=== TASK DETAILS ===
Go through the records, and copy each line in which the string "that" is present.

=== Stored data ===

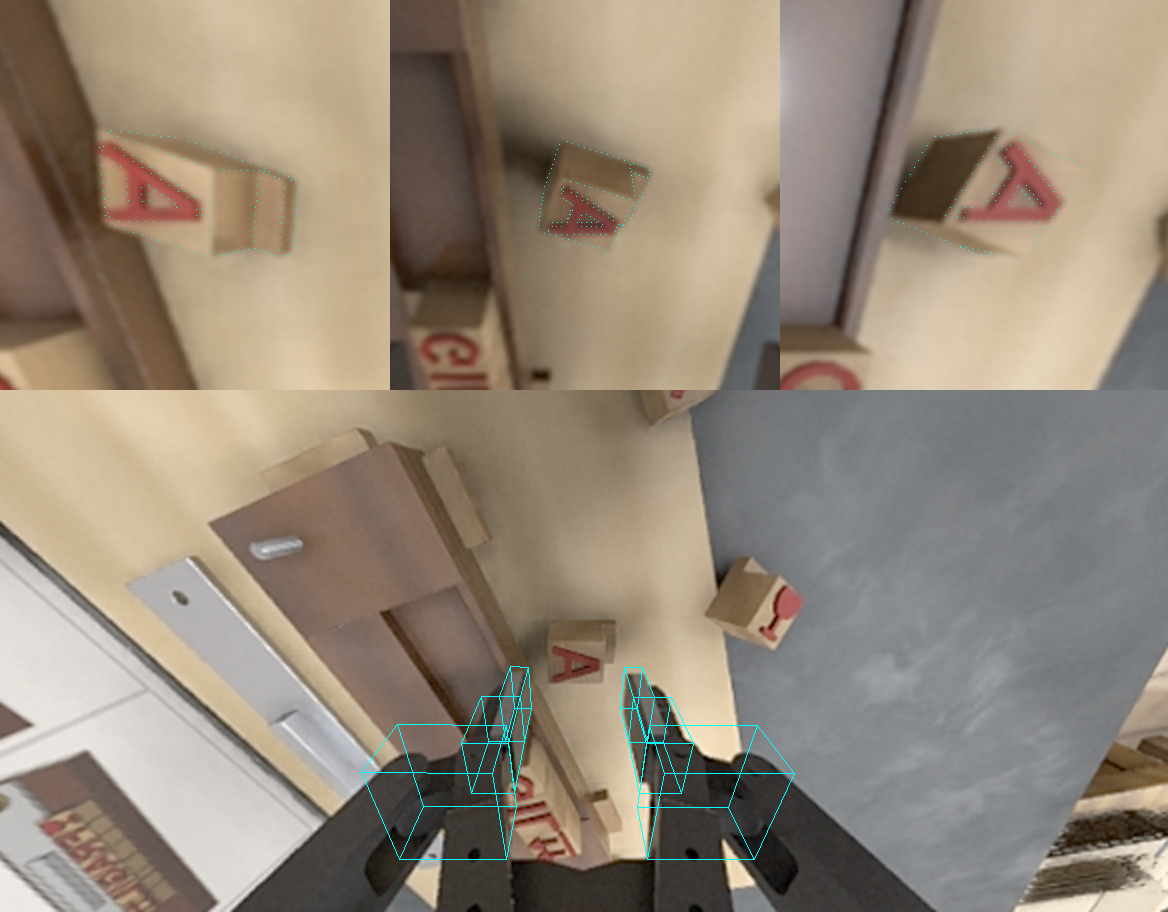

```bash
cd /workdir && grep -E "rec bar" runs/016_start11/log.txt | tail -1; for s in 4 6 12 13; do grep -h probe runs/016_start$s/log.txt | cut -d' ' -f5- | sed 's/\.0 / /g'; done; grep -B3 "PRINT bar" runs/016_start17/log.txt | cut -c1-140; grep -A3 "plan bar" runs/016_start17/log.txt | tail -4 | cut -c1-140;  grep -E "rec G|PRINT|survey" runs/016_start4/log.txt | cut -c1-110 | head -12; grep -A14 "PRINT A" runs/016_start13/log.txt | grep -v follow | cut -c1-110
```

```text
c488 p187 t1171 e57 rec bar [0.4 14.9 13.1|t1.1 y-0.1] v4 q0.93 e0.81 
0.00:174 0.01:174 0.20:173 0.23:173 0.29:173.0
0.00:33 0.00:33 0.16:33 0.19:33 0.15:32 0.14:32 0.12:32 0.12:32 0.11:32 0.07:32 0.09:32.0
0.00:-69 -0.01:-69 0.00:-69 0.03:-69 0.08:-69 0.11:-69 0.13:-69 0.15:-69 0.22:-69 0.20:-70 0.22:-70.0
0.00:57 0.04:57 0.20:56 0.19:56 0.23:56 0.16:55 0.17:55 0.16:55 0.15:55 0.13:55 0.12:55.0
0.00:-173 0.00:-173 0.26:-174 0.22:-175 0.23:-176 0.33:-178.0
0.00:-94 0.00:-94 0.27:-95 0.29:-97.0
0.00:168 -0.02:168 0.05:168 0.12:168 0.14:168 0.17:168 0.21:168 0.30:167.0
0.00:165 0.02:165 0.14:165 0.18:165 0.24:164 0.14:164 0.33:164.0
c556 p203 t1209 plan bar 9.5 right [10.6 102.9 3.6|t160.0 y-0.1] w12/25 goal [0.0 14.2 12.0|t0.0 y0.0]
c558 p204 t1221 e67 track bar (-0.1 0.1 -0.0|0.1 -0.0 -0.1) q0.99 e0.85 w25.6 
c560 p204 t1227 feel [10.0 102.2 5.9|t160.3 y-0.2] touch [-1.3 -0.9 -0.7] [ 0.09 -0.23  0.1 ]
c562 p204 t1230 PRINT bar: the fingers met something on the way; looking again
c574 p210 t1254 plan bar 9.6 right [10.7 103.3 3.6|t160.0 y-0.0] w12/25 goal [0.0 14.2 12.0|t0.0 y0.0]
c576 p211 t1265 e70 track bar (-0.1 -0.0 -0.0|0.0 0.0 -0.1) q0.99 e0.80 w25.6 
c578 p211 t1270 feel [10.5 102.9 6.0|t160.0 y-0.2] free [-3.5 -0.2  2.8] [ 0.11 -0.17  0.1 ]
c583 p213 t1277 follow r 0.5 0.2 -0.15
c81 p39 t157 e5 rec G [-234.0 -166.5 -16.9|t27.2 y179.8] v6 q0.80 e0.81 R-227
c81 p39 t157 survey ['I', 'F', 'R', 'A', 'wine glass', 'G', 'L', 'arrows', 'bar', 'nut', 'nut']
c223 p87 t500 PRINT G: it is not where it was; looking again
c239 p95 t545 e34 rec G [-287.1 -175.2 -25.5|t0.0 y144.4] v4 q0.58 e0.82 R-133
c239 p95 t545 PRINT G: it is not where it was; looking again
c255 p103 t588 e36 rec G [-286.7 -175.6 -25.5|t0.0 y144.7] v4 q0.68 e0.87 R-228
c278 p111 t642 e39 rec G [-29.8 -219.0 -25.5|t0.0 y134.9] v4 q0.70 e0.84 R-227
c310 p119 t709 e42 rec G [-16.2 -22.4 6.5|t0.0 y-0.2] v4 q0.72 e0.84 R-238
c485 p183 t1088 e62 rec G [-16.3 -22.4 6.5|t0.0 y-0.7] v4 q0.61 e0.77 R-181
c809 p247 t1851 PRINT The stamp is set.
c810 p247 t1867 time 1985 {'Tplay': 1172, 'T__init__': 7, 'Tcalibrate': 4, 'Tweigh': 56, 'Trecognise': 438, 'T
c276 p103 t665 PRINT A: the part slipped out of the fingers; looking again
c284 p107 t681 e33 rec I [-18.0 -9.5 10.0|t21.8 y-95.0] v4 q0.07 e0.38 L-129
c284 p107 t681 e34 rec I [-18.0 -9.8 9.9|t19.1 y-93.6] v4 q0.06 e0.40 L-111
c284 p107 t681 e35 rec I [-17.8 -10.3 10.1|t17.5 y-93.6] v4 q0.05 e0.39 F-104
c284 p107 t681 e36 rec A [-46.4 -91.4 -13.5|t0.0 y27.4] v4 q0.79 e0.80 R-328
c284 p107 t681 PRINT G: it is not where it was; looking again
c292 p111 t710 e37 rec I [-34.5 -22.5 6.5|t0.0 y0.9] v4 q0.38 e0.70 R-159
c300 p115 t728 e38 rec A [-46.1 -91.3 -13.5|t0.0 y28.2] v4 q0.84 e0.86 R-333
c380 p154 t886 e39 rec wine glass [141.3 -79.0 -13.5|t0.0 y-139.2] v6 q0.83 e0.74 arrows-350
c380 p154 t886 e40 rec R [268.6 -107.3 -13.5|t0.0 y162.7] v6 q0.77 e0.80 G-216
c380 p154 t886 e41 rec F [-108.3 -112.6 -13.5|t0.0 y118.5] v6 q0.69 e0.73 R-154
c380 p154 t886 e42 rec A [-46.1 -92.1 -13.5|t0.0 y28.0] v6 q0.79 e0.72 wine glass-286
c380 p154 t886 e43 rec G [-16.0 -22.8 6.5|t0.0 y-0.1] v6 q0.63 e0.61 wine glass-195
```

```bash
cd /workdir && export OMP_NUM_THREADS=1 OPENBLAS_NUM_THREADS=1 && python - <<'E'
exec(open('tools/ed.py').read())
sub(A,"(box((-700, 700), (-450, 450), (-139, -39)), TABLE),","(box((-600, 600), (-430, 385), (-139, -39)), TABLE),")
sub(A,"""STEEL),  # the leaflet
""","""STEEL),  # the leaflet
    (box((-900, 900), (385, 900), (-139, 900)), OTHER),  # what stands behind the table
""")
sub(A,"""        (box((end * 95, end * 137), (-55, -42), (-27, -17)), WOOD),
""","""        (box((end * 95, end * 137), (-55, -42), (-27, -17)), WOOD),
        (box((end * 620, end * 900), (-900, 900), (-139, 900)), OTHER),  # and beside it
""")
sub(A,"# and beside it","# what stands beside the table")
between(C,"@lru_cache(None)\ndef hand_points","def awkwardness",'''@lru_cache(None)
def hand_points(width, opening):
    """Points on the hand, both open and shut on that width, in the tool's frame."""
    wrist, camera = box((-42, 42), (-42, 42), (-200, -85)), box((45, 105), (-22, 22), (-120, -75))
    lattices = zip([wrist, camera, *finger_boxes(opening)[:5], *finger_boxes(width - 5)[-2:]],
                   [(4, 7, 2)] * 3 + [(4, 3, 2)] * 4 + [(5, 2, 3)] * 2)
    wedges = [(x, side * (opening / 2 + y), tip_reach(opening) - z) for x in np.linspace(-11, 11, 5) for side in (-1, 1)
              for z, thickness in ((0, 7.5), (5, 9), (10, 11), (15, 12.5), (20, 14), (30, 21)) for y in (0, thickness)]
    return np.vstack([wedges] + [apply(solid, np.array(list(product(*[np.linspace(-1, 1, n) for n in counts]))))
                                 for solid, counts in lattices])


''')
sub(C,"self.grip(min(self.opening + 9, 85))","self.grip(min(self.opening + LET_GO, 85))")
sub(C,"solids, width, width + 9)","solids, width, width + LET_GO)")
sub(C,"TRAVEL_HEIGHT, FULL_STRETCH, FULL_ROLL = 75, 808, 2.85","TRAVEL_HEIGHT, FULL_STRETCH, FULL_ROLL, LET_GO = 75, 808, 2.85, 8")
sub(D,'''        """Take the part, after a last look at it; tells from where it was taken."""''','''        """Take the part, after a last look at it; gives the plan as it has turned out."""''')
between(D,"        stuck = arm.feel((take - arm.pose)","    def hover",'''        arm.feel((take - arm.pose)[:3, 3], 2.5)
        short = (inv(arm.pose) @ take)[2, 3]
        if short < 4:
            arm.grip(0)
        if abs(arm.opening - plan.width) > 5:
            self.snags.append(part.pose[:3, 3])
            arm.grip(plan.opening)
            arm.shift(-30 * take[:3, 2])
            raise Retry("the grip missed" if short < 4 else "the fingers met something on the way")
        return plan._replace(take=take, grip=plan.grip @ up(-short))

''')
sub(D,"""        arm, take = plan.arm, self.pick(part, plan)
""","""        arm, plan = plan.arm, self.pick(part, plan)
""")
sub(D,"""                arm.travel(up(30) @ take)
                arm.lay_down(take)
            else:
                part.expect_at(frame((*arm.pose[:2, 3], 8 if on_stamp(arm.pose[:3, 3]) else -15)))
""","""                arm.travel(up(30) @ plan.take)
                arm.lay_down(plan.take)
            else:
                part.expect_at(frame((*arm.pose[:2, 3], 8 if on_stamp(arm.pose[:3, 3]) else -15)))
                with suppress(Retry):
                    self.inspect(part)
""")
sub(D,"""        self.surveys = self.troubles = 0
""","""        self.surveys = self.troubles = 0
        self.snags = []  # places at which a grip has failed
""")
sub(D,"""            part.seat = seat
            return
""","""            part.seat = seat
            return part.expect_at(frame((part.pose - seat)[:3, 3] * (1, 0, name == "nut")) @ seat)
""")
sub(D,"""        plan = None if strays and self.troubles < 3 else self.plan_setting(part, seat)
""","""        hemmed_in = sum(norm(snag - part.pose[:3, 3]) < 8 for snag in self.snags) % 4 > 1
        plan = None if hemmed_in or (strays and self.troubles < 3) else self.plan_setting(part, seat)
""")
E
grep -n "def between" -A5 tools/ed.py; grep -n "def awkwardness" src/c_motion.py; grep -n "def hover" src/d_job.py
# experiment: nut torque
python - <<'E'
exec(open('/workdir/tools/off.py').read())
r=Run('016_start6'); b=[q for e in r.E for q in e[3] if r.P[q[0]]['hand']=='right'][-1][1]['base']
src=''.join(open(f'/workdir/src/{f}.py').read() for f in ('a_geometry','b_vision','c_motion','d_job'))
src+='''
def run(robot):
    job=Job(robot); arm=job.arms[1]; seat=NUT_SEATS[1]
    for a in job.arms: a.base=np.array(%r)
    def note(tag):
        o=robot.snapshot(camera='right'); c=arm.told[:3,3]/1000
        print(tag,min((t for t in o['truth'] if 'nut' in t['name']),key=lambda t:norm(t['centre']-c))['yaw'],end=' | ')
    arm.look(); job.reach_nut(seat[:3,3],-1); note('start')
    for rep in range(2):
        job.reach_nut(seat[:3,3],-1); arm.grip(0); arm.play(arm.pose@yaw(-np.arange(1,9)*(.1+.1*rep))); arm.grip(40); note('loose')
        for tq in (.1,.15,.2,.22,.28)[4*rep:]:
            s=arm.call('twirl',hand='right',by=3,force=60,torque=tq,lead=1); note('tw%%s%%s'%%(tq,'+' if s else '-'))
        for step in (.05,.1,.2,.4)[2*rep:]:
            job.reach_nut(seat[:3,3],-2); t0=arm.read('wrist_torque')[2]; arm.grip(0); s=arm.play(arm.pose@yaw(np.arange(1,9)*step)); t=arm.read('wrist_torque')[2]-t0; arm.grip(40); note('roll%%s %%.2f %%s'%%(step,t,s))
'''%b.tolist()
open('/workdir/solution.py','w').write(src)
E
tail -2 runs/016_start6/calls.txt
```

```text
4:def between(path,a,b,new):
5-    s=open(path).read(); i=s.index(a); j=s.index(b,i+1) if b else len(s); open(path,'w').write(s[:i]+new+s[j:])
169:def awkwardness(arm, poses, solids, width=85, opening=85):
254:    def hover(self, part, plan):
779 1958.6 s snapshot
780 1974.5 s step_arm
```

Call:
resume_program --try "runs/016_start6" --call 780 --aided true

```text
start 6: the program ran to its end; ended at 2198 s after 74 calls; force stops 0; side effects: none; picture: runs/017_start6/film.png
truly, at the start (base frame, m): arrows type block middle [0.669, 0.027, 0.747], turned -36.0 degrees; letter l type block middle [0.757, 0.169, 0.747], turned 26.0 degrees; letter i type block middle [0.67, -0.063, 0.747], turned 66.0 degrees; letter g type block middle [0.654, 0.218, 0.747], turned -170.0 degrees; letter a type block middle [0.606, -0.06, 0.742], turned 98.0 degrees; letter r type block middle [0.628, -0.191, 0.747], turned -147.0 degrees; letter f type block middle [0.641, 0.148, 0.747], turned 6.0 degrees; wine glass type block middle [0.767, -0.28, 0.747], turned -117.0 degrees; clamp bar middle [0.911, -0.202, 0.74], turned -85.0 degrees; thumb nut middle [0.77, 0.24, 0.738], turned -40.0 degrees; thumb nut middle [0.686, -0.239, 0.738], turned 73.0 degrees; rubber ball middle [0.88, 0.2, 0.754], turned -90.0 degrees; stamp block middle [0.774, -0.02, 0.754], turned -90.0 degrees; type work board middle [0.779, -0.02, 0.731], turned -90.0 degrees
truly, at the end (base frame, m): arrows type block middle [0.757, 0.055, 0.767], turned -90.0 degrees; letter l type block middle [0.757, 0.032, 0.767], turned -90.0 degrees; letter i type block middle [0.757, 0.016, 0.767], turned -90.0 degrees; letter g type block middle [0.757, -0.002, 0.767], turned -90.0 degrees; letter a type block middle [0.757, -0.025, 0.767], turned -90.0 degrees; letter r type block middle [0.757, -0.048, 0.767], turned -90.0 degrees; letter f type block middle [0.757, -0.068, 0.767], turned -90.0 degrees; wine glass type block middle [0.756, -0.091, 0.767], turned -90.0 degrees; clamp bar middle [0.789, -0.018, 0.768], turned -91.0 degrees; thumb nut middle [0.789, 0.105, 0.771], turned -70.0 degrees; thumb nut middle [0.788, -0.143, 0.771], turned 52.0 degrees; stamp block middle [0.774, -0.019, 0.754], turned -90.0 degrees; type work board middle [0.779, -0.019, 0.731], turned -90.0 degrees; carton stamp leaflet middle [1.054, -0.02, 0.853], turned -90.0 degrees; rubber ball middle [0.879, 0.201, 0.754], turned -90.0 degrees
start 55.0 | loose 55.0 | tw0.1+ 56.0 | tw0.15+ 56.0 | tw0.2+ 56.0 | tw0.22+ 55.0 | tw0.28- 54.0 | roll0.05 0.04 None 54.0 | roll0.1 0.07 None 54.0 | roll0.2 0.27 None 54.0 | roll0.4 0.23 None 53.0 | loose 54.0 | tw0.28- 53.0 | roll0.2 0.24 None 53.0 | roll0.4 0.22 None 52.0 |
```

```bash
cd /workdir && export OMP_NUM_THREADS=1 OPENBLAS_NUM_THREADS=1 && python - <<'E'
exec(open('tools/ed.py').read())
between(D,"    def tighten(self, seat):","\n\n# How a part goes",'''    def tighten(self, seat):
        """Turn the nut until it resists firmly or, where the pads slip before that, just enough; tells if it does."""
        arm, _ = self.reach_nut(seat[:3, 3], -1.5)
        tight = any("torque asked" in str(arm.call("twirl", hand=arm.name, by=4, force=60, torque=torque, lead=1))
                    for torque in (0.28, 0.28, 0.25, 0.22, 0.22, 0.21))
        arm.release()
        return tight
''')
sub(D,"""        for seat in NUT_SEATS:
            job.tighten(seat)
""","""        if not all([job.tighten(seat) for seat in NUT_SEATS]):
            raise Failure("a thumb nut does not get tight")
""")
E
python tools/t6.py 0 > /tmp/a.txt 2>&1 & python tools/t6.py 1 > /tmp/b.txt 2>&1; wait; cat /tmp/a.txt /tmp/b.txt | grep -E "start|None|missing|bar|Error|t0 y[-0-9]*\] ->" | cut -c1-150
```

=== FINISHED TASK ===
    """Points on the hand, both open and shut on that width, in the tool's frame."""
        """Turn the nut until it resists firmly or, where the pads slip before that, just enough; tells if it does."""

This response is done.